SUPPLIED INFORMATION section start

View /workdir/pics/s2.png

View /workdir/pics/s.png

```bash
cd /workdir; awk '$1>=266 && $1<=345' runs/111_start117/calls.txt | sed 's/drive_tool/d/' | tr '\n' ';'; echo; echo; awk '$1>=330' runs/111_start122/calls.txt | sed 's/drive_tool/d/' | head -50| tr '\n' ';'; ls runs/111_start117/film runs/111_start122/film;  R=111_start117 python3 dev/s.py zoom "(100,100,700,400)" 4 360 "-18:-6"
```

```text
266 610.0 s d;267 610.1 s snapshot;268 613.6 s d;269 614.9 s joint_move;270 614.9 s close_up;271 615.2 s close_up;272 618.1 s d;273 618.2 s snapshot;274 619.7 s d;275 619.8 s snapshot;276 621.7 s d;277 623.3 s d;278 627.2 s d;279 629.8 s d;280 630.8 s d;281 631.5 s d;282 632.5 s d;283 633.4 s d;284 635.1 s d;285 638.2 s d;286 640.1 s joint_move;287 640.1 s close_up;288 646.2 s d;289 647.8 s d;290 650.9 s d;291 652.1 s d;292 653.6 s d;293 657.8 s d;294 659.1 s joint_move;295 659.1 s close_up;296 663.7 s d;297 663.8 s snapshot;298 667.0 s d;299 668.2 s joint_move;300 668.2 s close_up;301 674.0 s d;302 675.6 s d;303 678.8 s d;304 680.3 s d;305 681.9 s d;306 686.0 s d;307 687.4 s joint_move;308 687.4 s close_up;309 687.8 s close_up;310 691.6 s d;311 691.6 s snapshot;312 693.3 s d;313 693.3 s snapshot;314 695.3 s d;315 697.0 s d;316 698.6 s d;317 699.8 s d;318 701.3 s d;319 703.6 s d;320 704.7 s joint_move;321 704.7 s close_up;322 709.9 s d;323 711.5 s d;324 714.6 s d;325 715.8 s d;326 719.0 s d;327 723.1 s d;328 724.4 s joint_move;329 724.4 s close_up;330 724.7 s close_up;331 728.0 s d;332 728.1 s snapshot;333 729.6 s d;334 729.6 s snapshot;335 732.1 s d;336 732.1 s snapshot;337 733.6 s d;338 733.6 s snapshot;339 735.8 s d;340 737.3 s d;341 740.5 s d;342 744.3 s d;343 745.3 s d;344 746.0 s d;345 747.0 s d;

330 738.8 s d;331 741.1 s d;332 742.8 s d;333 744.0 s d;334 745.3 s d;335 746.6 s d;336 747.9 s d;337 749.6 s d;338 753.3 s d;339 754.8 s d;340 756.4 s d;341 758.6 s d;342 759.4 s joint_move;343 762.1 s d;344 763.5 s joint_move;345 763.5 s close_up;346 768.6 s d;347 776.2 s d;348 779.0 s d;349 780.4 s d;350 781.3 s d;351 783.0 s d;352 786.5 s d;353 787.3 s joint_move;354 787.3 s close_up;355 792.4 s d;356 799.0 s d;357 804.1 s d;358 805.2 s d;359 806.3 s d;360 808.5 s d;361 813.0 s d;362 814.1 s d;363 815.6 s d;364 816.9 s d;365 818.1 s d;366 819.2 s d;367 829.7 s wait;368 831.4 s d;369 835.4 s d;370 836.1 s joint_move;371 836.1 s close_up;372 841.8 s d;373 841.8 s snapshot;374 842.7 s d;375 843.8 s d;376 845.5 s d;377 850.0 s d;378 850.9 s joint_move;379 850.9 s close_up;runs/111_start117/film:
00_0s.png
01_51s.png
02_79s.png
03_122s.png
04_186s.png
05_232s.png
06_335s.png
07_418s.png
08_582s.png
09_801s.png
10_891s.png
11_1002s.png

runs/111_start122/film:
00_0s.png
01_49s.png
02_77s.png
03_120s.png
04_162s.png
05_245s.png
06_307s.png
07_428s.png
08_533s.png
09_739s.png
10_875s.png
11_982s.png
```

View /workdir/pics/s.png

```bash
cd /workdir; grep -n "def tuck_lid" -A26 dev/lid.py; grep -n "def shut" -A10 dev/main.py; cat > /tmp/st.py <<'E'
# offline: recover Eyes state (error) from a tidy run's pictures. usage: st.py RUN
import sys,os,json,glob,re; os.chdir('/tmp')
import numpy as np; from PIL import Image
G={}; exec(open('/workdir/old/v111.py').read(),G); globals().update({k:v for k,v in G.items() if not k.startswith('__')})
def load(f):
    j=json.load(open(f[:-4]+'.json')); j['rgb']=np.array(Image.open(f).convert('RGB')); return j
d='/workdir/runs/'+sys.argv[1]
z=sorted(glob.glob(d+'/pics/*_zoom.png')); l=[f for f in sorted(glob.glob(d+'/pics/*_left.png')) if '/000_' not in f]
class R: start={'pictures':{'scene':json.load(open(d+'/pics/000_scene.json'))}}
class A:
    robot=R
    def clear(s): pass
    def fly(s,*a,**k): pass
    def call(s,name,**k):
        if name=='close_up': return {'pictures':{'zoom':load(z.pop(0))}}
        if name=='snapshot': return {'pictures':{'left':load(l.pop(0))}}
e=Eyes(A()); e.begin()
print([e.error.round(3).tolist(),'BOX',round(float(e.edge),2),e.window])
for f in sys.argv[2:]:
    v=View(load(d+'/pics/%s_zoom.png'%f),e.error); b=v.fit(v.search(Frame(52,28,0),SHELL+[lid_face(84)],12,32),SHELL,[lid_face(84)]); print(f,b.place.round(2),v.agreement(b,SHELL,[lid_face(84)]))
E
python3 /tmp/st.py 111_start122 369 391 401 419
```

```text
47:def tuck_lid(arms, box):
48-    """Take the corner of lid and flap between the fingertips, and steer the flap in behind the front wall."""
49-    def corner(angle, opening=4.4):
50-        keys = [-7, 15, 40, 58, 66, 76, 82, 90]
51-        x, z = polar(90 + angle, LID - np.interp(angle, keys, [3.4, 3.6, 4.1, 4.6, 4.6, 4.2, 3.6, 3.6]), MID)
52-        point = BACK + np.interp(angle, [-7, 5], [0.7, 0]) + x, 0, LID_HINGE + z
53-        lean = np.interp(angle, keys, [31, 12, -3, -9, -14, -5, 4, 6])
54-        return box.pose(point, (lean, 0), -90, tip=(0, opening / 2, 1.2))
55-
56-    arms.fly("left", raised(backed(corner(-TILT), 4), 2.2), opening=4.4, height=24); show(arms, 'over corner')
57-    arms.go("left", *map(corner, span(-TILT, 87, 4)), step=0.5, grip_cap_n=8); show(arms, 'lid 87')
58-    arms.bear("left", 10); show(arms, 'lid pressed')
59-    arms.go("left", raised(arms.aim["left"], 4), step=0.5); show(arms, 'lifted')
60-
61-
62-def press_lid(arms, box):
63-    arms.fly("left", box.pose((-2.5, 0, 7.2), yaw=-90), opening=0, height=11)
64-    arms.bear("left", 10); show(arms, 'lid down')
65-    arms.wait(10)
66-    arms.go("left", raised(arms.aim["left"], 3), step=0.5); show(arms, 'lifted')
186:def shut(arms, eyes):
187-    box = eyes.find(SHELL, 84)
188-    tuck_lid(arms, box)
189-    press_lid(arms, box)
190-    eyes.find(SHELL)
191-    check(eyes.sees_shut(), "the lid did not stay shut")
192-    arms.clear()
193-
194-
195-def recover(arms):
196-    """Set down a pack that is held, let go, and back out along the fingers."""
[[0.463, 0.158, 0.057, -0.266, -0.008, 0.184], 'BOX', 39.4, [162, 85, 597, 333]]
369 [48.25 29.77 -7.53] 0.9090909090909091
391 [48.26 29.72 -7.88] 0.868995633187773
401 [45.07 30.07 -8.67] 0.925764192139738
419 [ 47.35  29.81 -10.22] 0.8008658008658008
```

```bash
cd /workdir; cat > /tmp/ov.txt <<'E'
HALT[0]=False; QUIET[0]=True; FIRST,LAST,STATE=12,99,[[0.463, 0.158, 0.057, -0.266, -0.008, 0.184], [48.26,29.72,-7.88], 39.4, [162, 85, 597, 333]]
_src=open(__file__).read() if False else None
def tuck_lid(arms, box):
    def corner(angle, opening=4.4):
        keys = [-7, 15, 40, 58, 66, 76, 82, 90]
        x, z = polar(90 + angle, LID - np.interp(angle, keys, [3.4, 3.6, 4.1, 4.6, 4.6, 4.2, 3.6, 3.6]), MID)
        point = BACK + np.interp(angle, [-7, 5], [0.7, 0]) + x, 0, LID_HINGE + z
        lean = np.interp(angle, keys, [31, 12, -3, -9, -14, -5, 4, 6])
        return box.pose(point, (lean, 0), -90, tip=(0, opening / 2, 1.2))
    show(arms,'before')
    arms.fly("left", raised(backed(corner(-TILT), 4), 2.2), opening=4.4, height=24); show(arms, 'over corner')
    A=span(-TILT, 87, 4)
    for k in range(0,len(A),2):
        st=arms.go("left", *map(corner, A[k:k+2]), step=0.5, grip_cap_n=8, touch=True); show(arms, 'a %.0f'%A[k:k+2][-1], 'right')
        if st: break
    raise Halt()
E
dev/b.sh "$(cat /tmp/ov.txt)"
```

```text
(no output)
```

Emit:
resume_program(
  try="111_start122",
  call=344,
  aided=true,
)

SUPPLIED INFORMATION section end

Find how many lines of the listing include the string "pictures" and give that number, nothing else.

4